С этим чудом современной техники, до середины восьмидесятых годов официально именовавшимся «электронно-вычислительной машиной» и вернувшим своё исконное англоязычное имечко лишь с приходом перестройки, Кондаков познакомился уже в том возрасте, когда человека учить — только портить.
По личному мнению Кондакова, которое он, правда, скрывал от начальства, без компьютеров можно было преспокойно обойтись уже хотя бы потому, что раньше ведь обходились — и ничего, дела делались. К рутинёрству, присущему почти любому человеку предпенсионного возраста, у Кондакова добавлялась ещё и подсознательная неприязнь, обусловленная слышанным в далёком детстве категорическим утверждением: «Кибернетика — продажная девка империализма».
Впрочем, кое-чему наш ветеран с грехом пополам научился. Вот и сейчас, повозив по столу «мышью», он отыскал местный сайт «Все телефоны Санкт-Петербурга». Спустя ещё пару минут Кондаков уже звонил Кашляеву.
Сначала он попал на автоответчик, любезно сообщивший номер мобильника господина Кашляева. Сотовый телефон упорно не отвечал, и при этом другой говорящий автомат, находящийся неизвестно где, постоянно извинялся, ссылаясь на то, что абонент временно недоступен.
Когда Кондаков окончательно изнемог в борьбе с этими болтливыми, но бездушными чудовищами, полоса невезения внезапно прервалась — то ли неведомые демоны, властвующие над электронными созданиями, пожалели старого человека, то ли просто неуловимый Кашляев из дальних далей вернулся в зону уверенного приёма.

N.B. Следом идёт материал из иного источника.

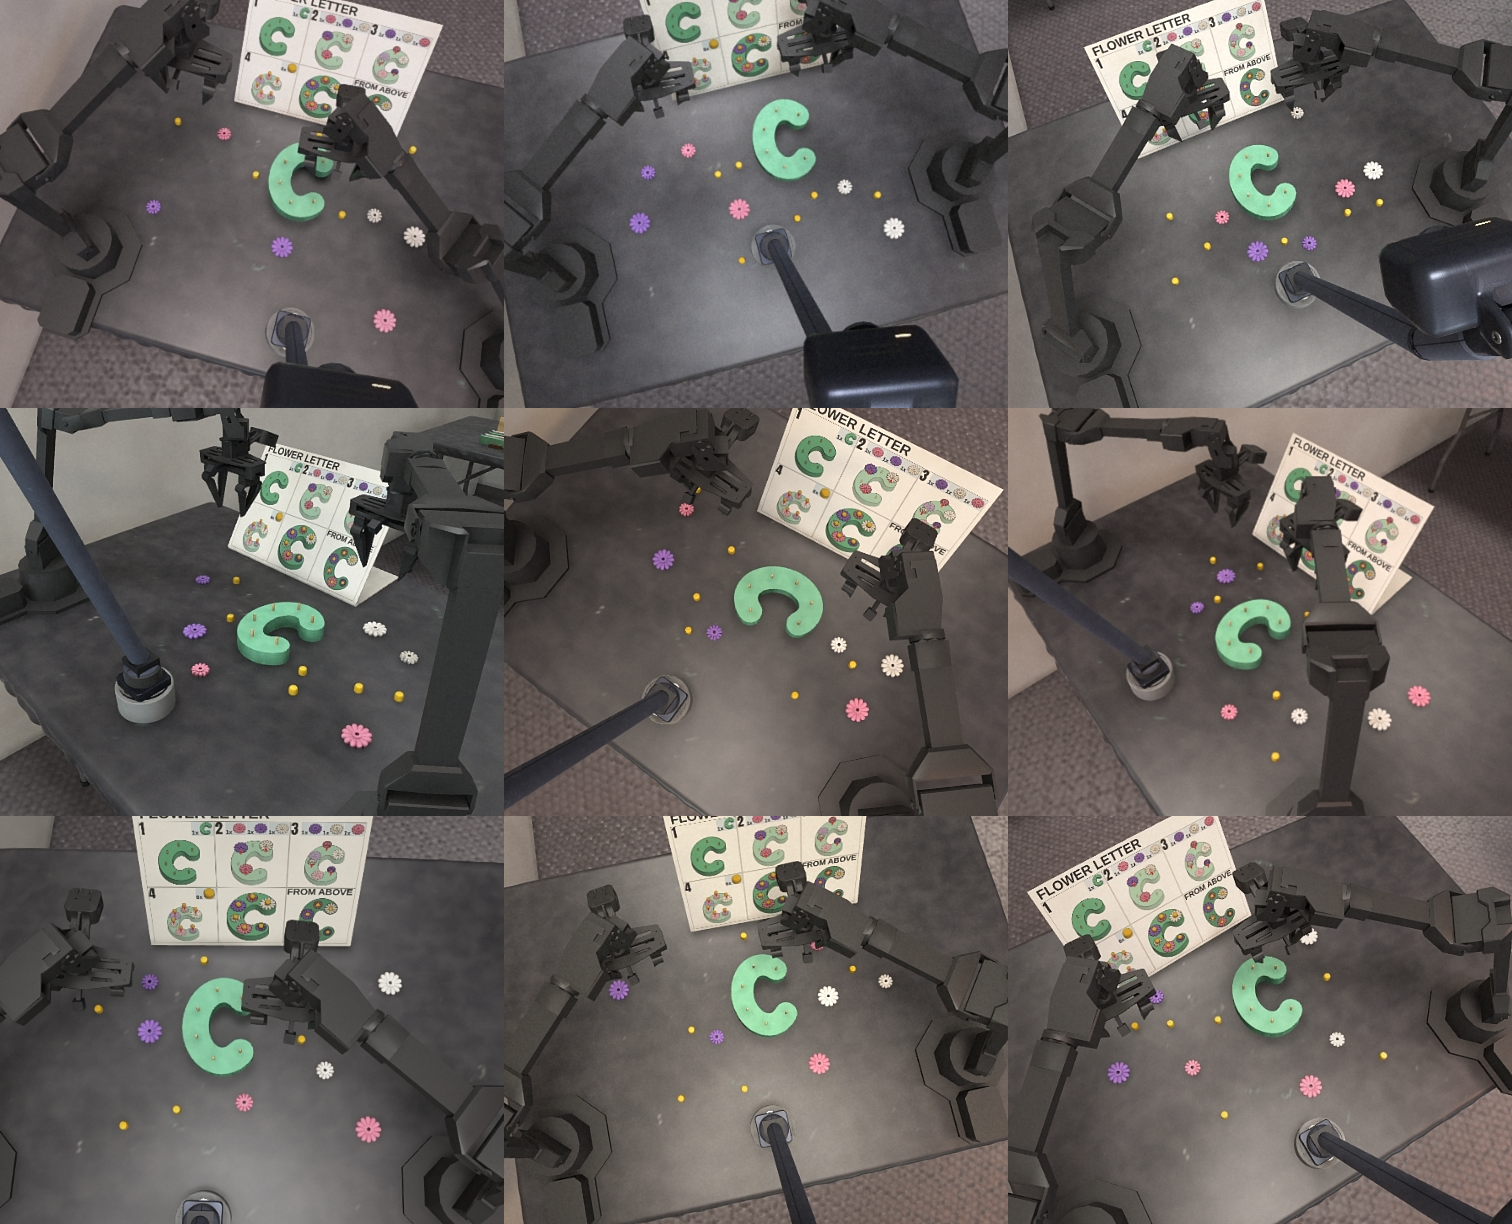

Узнав, кто именно с ним разговаривает, Кашляев от вокзальных безобразий решительно отмежевался и все стрелки перевёл на Михаила Митрофановича Ухналёва, друга семьи и фотографа-любителя. В Питере, пережившем последовательно три волны репрессий, до сих пор знакомых сдавали походя, словно ненужный хлам.
Вскоре отыскался и этот Ухналёв, судя по голосу, происходивший из самой что ни есть гнилой интеллигенции. Кондаков без долгих разговоров условился с ним о встрече, которая должна была состояться в офисе фирмы «Евроаудит», расположенной на набережной реки Фонтанки.
Представление, загодя сложившееся у Кондакова об Ухналёве, полностью подтвердилось.
Михаила Митрофановича можно было брать голыми руками, есть без соли и втаптывать ногами в грязь. Такие люди являлись следователям в розовых мечтах, и только ради них в дебрях криминалистической науки была создана особая дисциплина виктимология, изучающая поведение потенциальной жертвы.
Ещё даже не зная своей вины, Ухналёв был готов к любому наказанию, и это сразу бросалось в глаза. Один лишь вид служебного удостоверения мог окончательно добить его, но Кондаков в отличие, скажем, от Цимбаларя всегда придерживался буквы закона. Если положено предъявить, значит, предъявим! Причём в развернутом виде.
Ухналёв вглядывался в красные корочки всего несколько секунд, но при этом дважды вздрогнул — жуткие словечки «подполковник» и «особый отдел» буквально пронзили его робкую душу. Кондакову даже стало жалко фотографа.
— Да не волнуйтесь вы так, — сказал он. — Мы не за вами пришли, а за вашей плёнкой.
— Какой плёнкой? — Ухналёв побледнел.
— Которую вы засняли на Московском вокзале.
— Разве там запрещено снимать? — На мертвенно-бледных щеках проявились багровые пятна.
— Не знаю. Но мы вас за это не попрекаем. Дело в том, что на одном из сделанных вами снимков случайно оказался интересующий нас человек. Понятно?
— Понятно, — произнёс Ухналёв бестелесным голосом.
— Тогда давайте плёнку. — Кондаков начал проявлять признаки нетерпения.